(CNN) -- June 5, 1981. The U.S. Centers for Disease Control and Prevention issued its first warning about a rare pneumonia called pneumocystis circulating among a small group of young gay men.
Unrealized at the time, it was the official beginning of the HIV/AIDS epidemic.
Dr. Michael Gottlieb, then a 33-year-old immunologist at the University of California Los Angeles, treated one of the first patients, a 31-year-old gay male with pneumocystis.
"In those days patients were essentially given a terminal diagnosis," Gottlieb says. "We had no medication whatsoever. At the very beginning we did not even know it was viral infection."
In 1982, the CDC coined the term AIDS, for Acquired Immune Deficiency Syndrome, but the cause was still unknown. In 1983, the virus was finally isolated and given a name: Human Immunodeficiency Virus or HIV.
At that time there were no treatments. Patients died quickly. Today, with the development of antiretroviral drugs and a much greater understanding of the disease, people who contract HIV in the United States are living decades.
The drugs carry side effects, some extremely debilitating, but because of those drugs, a small number of long-term survivors are experiencing what they couldn't have imagined when they got their diagnosis in the epidemic's early days -- middle age.
"The first antiretrovirals were introduced in 1987; that gave us a glimmer of hope," Gottlieb says, describing drugs that disrupted the virus' ability to multiply in the body.
Dr. Michael Gottlieb, then a 33-year old immunologist at the University of California Los Angeles, treated one of the first patients.
"In 1996, the advent of the protease inhibitor and the so-called cocktail changed the prognosis for HIV, and that therapy has required considerable refinement, because even that therapy had complications from the drugs themselves that caused a lot of damage -- lasting damage -- and many of those long-term survivors suffered and continue to suffer the complications of the earlier medication."
Jim Chud is one of those long-term survivors. The 53-year-old AIDS activist says he was a 20-year old bisexual athlete at Yale University when he contracted the virus. Chud thinks it was 1977 when he got sick. He was leading a double life: He had a steady girlfriend, but took weekend visits to the bathhouses in New York.
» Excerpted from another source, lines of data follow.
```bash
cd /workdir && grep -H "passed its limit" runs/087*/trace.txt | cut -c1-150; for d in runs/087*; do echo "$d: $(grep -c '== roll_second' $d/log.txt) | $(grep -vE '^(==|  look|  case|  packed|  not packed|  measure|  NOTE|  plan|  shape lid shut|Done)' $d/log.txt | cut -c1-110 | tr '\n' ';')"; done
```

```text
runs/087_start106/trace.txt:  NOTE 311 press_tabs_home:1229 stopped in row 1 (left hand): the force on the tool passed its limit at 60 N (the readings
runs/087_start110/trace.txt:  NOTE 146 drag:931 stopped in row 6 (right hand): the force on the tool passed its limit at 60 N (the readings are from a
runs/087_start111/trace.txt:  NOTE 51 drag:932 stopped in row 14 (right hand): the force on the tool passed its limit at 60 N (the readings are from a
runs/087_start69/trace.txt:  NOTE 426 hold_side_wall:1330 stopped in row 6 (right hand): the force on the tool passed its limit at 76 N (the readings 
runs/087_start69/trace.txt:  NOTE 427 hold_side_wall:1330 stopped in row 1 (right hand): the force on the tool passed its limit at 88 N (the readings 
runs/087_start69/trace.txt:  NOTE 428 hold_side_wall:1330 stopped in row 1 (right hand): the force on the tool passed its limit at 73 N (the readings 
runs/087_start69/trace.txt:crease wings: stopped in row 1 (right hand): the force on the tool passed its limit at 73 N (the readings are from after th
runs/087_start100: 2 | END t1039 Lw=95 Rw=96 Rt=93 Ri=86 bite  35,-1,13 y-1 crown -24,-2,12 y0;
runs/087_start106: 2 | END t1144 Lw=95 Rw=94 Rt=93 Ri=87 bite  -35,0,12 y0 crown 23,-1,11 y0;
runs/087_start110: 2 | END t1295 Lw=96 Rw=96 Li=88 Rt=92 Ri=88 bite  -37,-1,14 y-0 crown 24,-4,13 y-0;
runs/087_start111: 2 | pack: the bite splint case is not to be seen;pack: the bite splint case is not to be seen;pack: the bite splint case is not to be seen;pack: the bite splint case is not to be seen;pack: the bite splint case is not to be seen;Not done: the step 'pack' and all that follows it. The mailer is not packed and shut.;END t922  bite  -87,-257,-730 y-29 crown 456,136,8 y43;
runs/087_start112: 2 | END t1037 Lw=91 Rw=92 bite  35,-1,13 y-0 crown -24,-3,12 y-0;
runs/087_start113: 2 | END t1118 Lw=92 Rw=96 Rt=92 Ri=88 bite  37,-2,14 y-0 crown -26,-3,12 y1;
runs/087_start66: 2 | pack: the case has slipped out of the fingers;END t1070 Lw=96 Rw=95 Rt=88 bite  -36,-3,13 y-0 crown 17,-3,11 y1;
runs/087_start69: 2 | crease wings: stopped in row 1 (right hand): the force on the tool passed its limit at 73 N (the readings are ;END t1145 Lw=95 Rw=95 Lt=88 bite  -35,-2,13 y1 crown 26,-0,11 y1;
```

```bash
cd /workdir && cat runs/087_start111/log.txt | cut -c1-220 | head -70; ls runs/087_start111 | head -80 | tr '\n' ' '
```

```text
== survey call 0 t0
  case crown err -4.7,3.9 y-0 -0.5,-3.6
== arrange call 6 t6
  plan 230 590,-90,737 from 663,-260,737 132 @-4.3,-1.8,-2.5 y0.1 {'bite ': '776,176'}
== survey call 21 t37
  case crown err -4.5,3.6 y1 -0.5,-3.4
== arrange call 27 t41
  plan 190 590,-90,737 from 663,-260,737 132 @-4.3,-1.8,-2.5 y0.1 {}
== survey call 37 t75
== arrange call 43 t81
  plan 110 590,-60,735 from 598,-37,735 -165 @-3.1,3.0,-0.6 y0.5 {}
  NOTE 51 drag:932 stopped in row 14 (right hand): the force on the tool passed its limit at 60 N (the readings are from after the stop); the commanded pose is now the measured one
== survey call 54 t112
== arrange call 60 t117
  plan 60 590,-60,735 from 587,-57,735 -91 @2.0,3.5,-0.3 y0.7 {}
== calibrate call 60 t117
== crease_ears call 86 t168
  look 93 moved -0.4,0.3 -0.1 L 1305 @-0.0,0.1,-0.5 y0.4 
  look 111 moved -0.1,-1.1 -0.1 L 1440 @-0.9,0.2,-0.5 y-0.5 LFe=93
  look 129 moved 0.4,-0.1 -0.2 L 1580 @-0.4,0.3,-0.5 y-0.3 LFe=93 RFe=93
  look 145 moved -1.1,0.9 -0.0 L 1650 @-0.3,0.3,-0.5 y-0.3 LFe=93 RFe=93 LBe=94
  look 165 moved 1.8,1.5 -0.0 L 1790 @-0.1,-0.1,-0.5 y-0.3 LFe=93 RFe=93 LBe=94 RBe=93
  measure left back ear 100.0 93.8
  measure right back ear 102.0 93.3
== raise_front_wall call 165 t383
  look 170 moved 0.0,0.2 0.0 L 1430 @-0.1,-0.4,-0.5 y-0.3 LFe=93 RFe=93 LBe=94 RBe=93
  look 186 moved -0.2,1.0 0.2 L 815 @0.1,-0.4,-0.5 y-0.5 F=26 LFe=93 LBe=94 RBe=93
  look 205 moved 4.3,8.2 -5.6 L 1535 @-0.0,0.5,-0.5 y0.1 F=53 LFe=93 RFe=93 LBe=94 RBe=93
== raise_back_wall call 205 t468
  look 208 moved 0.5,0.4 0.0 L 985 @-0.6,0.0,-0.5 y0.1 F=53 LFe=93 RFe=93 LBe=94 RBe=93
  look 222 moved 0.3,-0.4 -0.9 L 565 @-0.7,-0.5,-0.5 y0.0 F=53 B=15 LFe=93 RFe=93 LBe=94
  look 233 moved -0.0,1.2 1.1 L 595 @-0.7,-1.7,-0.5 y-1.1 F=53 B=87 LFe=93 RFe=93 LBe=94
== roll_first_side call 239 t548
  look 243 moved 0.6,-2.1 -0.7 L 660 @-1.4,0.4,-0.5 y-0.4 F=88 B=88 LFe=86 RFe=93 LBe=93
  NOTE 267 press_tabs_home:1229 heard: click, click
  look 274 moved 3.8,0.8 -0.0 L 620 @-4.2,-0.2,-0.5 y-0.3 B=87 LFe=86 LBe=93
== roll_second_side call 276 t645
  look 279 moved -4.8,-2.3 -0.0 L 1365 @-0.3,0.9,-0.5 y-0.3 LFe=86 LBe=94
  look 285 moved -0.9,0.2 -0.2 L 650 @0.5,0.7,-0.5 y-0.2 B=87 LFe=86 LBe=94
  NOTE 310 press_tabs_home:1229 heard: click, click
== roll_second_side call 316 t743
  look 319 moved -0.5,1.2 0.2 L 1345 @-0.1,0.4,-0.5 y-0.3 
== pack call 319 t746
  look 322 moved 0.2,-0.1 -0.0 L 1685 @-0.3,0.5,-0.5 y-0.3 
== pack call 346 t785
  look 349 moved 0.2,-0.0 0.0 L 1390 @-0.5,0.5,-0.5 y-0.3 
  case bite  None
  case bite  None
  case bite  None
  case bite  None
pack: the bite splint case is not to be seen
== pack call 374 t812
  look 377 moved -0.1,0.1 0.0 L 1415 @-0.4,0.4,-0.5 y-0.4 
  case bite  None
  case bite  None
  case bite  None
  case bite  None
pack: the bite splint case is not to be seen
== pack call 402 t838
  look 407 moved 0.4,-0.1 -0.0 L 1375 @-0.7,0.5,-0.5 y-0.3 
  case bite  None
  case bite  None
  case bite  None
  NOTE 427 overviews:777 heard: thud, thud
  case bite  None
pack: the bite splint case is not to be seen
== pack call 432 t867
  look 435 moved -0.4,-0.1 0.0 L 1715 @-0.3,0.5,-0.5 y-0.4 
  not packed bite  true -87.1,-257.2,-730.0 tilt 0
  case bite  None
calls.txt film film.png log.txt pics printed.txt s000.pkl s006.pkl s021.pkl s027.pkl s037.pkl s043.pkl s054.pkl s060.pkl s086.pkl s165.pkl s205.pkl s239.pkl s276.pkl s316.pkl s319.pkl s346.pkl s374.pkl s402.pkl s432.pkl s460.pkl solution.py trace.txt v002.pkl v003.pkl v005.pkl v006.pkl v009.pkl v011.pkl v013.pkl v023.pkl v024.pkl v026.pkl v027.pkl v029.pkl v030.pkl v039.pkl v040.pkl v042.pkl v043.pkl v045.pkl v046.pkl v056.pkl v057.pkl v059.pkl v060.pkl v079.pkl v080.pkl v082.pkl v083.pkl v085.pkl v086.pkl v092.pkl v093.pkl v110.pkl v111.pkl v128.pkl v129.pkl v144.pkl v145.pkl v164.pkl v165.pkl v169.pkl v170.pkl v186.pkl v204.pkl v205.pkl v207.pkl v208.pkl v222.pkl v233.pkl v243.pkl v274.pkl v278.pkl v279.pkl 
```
By 1985, Chud was living in Washington. Having watched many of his friends get sick and die, Chud was at the head of the line when the new HIV test arrived. By 1989 he had full-blown AIDS -- the most advanced stages of HIV. "I thought I was going to die," he says. "I didn't think I would see 30."
He started volunteering for drug trials. One, a National Institutes of Health study looking at the combination of drugs AZT and DDC, left him paralyzed for four months. He has had more than 30 surgeries on his spine and neck.
In 1999, Chud contracted a fungal infection in his sinuses that spread to his brain. There were more toxic drugs and six more surgeries. Over the years he's been on 12 different HIV drugs. Today he's disabled and along with HIV medications takes prescriptions to battle pain, infections and depression.
His concern? That HIV has vanished from the spotlight. "People are still dying, and to think that doesn't happen anymore and isn't newsworthy is a problem. Kids aren't getting the message today that we got many years ago that this is a fatal disease and it's not to be taken lightly."
Cleve Jones has never taken the disease lightly. The 55-year-old human rights activist and founder of the NAMES Project AIDS Memorial Quilt thinks he contracted the virus in the winter of 1978-79. Jones was living in San Francisco, California, and was working for pioneer gay rights leader and San Francisco Supervisor Harvey Milk. AIDS was already exacting a heavy toll on the community. After the HIV test became available in spring 1985, Jones received his official diagnosis.
"I was living with the virus in my body for a full 10 years before treatment became available," he says.
He participated in the first clinical trial looking at multiple drugs, now called combination therapy. But back then the drugs didn't work for very long. "The science was pretty primitive then," he says. "I was always looking a year ahead, two to three years ahead into the research pipeline, knowing that whatever combination was working for me at any particular moment -- the odds were good it wouldn't be working a few months later."
Today, the prognosis is much better. While other countries continue to struggle to manage the disease, in the United States a diagnosis is no longer an automatic death sentence. But Jones says there aren't many long-term survivors left. "It's bittersweet for us. There is nobody left in my life today that knew me when I was young."
When he looks back over the last 30-plus years, Jones can acknowledge how far the fight has come. "I still hope for an outright cure. I still hope for a vaccine. But it took a very long time and there were many dark periods where I felt the world had waited too long to respond."